Prediction of proteasomal cleavage sites using PCPS

2019 
The proteasome complex is the main responsible of proteolytic degradation of cytosolic proteins, generating the C-terminus of MHC I-restricted peptide ligands and CD8 T cell epitopes. Prediction of proteasomal cleavage sites is thus relevant for predicting CD8 T cell epitopes. We previously reported an $n$ -gram based method to predict proteasomal cleavage sites named PCPS, which is implemented for free public use online at http://imed.med.ucm.es/pcps/. Here, we used a set of 59 Hepatitis C Virus (HCV) CD8 T-cell epitopes to analyze cleavage predictions by PCPS and compared them with those provided by a related method implemented in NetChop web server.

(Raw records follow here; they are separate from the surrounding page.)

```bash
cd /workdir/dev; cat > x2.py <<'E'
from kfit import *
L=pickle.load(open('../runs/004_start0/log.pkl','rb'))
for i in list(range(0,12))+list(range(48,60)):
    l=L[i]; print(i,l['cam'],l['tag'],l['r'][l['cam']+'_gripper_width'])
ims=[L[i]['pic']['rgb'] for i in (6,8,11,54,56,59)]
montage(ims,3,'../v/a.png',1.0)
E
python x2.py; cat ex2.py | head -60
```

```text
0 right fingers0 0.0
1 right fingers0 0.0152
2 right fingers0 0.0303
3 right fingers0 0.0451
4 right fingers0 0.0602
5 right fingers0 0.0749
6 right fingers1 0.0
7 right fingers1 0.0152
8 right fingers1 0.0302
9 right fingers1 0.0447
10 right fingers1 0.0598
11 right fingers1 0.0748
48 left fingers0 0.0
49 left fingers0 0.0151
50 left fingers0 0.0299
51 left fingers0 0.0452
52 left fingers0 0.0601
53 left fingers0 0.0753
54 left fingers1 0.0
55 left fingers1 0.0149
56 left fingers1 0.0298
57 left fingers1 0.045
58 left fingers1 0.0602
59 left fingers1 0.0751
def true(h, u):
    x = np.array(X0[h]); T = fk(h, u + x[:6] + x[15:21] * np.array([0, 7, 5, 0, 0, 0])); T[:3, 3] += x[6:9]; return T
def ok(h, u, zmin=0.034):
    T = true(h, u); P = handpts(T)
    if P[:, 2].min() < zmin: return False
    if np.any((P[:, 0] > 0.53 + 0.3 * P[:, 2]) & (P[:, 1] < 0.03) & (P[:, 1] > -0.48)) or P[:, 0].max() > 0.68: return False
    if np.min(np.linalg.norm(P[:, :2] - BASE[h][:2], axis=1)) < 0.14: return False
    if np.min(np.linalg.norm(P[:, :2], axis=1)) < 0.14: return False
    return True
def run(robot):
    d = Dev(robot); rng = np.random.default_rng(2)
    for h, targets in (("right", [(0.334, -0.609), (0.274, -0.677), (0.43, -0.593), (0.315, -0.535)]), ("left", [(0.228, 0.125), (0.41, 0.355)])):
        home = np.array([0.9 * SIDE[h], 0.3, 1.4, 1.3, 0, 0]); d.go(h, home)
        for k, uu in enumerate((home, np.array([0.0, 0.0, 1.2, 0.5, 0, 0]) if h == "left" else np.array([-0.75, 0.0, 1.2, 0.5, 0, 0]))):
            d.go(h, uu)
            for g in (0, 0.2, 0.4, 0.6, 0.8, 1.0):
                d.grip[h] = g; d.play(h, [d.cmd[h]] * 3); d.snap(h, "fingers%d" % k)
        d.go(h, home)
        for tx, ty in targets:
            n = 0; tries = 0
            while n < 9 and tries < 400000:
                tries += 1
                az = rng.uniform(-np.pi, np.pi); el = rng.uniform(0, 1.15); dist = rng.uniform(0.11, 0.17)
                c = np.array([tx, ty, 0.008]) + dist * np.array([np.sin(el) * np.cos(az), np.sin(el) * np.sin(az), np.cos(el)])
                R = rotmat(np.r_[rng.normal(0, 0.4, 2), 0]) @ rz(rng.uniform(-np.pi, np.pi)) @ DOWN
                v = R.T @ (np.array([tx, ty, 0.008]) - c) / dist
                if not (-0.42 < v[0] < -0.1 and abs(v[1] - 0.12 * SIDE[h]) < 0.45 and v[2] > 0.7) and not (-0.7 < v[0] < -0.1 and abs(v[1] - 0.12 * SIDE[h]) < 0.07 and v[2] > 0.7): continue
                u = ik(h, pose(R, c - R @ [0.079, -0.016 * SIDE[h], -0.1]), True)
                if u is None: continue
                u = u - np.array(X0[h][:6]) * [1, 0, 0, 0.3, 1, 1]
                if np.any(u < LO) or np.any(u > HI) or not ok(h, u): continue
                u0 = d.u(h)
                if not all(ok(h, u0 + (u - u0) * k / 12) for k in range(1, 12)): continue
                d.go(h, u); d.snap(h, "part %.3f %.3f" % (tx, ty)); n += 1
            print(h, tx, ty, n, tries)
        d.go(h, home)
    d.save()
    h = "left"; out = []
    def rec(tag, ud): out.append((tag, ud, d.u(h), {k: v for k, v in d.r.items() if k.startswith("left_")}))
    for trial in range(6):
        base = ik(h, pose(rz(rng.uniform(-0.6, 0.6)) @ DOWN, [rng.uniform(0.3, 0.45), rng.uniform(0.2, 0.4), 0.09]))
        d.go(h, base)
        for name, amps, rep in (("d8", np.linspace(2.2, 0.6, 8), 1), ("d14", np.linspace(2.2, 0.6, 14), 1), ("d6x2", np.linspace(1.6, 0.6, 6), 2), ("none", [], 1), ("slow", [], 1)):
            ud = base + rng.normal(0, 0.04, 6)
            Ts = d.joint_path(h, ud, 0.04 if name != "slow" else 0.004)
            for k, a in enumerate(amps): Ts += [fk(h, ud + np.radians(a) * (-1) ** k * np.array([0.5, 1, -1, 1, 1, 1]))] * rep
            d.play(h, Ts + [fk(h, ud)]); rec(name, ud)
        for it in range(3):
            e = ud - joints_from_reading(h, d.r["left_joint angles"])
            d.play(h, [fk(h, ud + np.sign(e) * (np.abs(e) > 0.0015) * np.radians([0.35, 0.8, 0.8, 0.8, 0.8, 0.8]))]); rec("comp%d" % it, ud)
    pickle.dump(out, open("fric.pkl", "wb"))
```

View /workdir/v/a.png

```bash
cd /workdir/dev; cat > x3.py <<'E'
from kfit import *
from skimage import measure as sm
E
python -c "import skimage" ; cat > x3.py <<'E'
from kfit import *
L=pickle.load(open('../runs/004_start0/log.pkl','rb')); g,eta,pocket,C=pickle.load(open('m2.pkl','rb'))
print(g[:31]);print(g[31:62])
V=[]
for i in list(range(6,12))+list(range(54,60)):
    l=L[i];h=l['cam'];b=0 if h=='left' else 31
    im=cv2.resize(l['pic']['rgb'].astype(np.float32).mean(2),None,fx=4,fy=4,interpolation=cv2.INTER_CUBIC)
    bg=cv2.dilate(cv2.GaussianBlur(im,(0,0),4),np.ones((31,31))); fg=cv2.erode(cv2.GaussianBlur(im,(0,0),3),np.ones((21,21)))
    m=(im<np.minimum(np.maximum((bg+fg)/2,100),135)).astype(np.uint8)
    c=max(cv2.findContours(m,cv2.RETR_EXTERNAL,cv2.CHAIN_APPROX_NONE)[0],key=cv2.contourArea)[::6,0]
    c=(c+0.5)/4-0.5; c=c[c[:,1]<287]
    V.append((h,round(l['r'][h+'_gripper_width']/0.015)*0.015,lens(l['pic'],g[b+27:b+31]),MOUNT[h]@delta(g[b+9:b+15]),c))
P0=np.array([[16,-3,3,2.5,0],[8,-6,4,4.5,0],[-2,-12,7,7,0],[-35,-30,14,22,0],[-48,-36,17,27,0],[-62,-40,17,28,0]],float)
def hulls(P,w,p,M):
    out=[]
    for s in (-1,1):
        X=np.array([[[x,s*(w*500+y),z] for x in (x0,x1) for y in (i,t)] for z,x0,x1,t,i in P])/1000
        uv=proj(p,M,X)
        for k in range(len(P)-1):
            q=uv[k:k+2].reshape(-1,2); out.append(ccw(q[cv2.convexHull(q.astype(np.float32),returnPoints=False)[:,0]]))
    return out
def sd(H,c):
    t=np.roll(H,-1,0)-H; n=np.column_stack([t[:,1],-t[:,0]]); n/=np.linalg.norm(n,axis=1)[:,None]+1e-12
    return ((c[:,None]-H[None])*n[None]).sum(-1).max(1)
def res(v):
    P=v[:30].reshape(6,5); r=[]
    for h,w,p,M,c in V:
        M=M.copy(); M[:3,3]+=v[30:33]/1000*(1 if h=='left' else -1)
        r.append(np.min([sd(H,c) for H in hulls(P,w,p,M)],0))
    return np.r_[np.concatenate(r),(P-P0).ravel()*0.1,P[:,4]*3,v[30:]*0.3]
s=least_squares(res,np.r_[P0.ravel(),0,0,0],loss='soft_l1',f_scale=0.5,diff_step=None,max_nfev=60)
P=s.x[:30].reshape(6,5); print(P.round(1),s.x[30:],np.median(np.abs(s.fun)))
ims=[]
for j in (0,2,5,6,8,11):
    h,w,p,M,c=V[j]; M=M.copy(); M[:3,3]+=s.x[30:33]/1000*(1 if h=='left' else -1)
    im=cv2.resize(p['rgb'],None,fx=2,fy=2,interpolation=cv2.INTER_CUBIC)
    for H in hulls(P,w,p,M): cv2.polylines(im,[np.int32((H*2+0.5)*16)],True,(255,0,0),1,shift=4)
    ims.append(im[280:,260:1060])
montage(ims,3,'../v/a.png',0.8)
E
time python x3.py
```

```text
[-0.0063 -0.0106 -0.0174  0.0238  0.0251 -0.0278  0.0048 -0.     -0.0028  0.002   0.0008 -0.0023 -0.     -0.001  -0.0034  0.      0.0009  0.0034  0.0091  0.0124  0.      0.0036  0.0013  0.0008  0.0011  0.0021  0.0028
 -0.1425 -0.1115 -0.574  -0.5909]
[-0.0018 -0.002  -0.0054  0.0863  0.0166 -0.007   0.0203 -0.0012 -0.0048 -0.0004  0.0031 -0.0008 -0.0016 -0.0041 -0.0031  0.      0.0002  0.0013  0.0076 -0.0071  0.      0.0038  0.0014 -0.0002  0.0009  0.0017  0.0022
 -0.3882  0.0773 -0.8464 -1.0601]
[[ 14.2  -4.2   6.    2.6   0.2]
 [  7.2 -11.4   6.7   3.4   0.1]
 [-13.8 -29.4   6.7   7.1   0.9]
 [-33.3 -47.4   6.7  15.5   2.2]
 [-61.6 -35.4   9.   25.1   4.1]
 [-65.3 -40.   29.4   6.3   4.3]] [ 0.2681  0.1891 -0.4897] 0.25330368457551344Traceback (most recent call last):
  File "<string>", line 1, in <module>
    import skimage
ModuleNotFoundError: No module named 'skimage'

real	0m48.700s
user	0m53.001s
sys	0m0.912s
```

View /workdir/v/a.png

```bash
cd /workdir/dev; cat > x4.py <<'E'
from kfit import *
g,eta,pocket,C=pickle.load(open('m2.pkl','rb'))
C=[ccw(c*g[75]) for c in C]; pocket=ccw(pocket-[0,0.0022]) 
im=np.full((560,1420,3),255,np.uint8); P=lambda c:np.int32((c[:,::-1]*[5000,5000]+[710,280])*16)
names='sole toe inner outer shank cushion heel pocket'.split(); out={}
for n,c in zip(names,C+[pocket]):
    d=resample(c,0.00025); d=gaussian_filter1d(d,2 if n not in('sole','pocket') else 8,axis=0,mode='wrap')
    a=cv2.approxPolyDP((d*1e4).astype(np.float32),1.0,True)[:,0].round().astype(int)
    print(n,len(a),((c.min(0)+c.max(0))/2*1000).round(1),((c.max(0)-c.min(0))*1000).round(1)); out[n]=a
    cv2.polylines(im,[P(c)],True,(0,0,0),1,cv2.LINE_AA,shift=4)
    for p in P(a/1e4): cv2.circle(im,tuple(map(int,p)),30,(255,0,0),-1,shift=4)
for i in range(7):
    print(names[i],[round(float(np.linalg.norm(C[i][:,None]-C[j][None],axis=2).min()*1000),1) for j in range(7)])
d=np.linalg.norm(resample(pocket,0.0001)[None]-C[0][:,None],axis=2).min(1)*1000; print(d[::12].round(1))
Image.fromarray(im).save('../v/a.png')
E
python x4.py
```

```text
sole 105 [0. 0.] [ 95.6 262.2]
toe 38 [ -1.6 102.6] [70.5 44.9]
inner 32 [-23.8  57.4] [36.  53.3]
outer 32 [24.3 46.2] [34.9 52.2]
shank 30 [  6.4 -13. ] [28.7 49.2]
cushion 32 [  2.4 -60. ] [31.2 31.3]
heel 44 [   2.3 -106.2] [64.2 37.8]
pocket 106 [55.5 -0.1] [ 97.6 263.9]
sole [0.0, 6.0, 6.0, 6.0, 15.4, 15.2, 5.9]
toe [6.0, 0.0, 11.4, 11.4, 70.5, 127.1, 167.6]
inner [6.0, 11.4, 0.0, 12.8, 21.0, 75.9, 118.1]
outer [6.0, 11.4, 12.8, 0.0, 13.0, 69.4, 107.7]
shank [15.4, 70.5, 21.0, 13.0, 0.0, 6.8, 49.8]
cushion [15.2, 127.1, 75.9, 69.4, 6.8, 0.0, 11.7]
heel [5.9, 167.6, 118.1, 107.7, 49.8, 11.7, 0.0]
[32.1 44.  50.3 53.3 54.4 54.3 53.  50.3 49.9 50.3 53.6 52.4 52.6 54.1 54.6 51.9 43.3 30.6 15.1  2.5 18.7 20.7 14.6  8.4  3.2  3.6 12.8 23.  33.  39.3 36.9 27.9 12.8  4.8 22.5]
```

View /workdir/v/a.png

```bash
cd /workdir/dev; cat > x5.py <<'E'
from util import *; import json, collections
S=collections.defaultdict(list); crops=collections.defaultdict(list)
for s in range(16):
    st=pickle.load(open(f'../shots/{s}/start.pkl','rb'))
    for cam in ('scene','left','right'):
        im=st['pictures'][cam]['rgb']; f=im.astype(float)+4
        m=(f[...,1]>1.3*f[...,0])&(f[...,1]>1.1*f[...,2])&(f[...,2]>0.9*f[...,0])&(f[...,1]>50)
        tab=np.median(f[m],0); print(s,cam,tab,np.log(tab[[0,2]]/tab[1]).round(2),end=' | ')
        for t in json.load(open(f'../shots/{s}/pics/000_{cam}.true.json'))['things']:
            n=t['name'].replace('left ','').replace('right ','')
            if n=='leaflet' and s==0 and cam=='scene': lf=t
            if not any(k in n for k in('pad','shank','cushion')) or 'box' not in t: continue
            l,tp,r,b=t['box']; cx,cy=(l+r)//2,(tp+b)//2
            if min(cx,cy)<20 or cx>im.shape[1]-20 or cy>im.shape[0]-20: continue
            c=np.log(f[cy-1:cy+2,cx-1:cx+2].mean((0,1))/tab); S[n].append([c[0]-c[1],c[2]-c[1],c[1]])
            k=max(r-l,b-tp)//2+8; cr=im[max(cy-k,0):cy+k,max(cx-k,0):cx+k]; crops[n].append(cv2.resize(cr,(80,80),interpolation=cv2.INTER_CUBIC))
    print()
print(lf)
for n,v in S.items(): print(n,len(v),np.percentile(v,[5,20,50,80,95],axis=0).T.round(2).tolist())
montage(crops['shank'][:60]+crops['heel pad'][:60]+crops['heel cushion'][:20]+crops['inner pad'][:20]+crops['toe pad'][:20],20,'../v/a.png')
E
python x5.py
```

PCPS clearly outperformed NetChop in sensitivity (0.88 and 0.78, respectively); it identified much better than NetChop that the C-terminus of tested CD8 $T$ cell epitopes likely resulted from proteasomal cleavage. However, PCPS identified additional preferential cleavage sites within the tested epitopes more often than NetChop, which resulted in lower specificity (0.57 vs 0.66, respectively). Proteasomal cleavage site predictions are used to enhance CD8 T cell epitopes by discarding peptides resulting from peptide-MHC I binding models that do not have a C-terminus compatible with proteasome production. Thereby, we have now implemented proteasomal cleavage site predictions provided by PCPS $n$ -grams in RANKPEP, a tool to identify peptides presented by MHC molecules, allowing to filter out peptides predicted to bind to MHC I molecules that are unlikely to result from proteasomal cleavage. RANKPEP is available for free public use online at http://imed.med.ucm.es/Tools/rankpep_new.html.
    • Correction
    • Source
    • Cite
    • Save
    • Machine Reading By IdeaReader
    22
    References
    1
    Citations
    NaN
    KQI
    []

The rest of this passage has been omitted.